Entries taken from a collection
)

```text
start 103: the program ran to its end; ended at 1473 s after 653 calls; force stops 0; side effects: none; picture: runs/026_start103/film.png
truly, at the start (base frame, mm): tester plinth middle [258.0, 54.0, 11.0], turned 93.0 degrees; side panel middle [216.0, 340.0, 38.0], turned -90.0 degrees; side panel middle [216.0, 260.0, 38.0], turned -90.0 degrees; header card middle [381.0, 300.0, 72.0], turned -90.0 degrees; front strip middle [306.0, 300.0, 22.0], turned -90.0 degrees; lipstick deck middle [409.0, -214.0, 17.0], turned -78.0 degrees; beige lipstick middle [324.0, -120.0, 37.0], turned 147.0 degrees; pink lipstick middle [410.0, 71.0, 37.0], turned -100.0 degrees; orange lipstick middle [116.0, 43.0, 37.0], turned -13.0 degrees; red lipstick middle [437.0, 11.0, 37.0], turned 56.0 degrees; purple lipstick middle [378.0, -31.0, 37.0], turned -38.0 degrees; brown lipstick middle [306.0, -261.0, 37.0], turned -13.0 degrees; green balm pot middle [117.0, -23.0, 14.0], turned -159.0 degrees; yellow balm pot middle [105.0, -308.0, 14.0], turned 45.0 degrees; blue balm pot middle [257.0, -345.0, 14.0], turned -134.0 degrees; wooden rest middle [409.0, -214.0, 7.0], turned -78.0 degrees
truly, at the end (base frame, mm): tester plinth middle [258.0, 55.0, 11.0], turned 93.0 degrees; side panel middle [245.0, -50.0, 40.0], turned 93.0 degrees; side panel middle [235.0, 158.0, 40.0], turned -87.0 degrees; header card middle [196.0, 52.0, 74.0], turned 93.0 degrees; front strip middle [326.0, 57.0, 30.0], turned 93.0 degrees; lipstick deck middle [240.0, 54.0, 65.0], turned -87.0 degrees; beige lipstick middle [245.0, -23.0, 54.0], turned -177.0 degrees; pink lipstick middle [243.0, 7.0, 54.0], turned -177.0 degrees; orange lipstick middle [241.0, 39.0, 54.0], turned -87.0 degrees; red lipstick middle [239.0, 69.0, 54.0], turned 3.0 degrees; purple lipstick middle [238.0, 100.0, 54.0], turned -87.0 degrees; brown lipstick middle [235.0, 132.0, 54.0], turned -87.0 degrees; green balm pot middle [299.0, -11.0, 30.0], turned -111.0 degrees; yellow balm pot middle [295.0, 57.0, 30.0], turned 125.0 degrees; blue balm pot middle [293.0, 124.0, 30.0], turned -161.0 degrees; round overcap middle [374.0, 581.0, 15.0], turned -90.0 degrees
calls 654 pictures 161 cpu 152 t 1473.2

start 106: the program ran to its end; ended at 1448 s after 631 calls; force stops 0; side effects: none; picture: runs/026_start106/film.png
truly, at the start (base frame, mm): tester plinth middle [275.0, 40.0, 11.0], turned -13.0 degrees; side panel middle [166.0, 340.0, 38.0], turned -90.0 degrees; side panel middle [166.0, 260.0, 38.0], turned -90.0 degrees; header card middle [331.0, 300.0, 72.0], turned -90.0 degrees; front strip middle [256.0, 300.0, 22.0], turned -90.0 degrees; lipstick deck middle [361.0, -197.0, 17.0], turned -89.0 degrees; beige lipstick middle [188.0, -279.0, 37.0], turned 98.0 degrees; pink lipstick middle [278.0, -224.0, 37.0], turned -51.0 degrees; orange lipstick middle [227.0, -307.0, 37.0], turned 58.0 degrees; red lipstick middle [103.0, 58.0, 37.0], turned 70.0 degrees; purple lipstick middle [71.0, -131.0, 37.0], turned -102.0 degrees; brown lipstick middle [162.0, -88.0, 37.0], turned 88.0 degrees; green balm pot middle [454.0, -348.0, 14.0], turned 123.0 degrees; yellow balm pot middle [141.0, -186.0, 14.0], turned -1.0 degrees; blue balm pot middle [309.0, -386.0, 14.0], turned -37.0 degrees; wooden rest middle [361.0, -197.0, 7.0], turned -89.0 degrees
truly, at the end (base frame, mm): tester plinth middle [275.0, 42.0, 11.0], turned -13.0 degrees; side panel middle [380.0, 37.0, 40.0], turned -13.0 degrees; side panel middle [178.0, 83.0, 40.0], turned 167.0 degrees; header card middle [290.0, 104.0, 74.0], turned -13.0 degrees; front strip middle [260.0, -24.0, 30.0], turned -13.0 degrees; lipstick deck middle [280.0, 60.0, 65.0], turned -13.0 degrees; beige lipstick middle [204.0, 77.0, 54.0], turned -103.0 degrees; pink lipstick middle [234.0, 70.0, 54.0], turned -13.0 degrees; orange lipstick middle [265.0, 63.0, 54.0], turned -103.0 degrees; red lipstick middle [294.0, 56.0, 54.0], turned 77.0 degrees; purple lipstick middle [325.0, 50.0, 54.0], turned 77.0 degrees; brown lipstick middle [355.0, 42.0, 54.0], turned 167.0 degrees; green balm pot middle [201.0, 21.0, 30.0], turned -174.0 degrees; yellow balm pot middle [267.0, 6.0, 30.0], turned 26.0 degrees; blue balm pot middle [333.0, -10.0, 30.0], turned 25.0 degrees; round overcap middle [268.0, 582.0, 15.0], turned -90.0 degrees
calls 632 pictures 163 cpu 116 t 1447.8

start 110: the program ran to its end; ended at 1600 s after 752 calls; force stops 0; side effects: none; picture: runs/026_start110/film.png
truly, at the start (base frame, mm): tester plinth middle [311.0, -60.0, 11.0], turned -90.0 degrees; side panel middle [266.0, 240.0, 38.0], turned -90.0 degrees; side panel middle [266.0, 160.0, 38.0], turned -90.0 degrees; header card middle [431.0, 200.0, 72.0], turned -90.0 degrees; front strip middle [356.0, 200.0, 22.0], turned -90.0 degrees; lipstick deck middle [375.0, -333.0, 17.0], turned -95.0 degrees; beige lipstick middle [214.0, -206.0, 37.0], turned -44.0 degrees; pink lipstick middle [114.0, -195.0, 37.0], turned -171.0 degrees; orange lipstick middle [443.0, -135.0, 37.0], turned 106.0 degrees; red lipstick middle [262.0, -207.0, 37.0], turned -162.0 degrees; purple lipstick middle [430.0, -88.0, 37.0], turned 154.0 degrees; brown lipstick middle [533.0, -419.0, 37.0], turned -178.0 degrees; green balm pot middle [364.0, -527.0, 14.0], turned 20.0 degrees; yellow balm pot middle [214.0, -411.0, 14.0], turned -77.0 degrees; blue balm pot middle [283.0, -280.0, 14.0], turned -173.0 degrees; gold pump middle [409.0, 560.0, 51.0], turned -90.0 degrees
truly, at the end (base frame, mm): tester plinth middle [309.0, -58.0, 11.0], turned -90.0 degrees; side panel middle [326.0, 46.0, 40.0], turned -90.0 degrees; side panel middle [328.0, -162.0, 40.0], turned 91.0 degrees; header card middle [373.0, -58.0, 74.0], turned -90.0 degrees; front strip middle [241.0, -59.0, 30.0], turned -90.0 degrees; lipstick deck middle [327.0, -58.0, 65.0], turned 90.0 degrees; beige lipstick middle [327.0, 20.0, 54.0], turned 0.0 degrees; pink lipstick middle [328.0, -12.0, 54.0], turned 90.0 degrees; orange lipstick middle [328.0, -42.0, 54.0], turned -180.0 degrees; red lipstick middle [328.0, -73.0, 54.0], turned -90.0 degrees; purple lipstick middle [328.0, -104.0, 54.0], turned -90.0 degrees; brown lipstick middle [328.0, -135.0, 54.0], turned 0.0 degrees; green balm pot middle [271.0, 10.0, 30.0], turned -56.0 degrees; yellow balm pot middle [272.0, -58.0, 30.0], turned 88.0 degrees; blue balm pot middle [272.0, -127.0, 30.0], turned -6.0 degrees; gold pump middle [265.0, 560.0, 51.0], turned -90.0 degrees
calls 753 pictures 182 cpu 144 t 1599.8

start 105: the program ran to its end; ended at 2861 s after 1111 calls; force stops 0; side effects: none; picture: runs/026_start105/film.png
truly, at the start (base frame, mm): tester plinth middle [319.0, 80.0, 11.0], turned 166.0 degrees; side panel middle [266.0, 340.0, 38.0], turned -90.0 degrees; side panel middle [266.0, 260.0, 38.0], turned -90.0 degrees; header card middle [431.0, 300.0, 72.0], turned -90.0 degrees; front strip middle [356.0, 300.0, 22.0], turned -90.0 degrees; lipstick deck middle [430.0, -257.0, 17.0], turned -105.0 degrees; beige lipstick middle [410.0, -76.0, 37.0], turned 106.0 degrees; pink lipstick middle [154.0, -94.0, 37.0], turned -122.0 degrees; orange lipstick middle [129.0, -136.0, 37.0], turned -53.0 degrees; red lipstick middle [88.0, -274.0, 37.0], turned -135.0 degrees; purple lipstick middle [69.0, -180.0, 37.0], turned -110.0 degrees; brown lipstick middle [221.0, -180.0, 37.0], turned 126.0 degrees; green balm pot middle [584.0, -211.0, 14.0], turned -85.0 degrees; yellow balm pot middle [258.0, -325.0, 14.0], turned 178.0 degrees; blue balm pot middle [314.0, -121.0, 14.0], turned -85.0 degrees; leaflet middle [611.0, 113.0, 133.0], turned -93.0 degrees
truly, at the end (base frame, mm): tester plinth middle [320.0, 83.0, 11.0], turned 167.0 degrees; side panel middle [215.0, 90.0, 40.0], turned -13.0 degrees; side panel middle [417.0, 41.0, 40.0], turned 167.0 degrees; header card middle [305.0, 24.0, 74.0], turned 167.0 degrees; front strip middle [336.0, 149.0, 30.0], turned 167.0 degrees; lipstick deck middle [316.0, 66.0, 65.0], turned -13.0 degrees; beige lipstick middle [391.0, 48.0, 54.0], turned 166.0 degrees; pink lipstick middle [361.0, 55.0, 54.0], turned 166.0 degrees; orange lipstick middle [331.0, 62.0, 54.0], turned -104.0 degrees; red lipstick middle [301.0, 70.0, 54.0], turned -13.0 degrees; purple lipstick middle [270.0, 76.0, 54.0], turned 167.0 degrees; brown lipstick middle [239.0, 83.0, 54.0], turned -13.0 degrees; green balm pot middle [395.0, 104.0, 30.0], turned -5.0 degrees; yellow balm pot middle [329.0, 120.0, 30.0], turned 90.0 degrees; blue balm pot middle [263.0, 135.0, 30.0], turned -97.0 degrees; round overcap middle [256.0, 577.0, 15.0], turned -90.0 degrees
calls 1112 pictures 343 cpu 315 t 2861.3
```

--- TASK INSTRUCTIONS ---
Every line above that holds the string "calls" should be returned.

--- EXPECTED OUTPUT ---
start 103: the program ran to its end; ended at 1473 s after 653 calls; force stops 0; side effects: none; picture: runs/026_start103/film.png
calls 654 pictures 161 cpu 152 t 1473.2
start 106: the program ran to its end; ended at 1448 s after 631 calls; force stops 0; side effects: none; picture: runs/026_start106/film.png
calls 632 pictures 163 cpu 116 t 1447.8
start 110: the program ran to its end; ended at 1600 s after 752 calls; force stops 0; side effects: none; picture: runs/026_start110/film.png
calls 753 pictures 182 cpu 144 t 1599.8
start 105: the program ran to its end; ended at 2861 s after 1111 calls; force stops 0; side effects: none; picture: runs/026_start105/film.png
calls 1112 pictures 343 cpu 315 t 2861.3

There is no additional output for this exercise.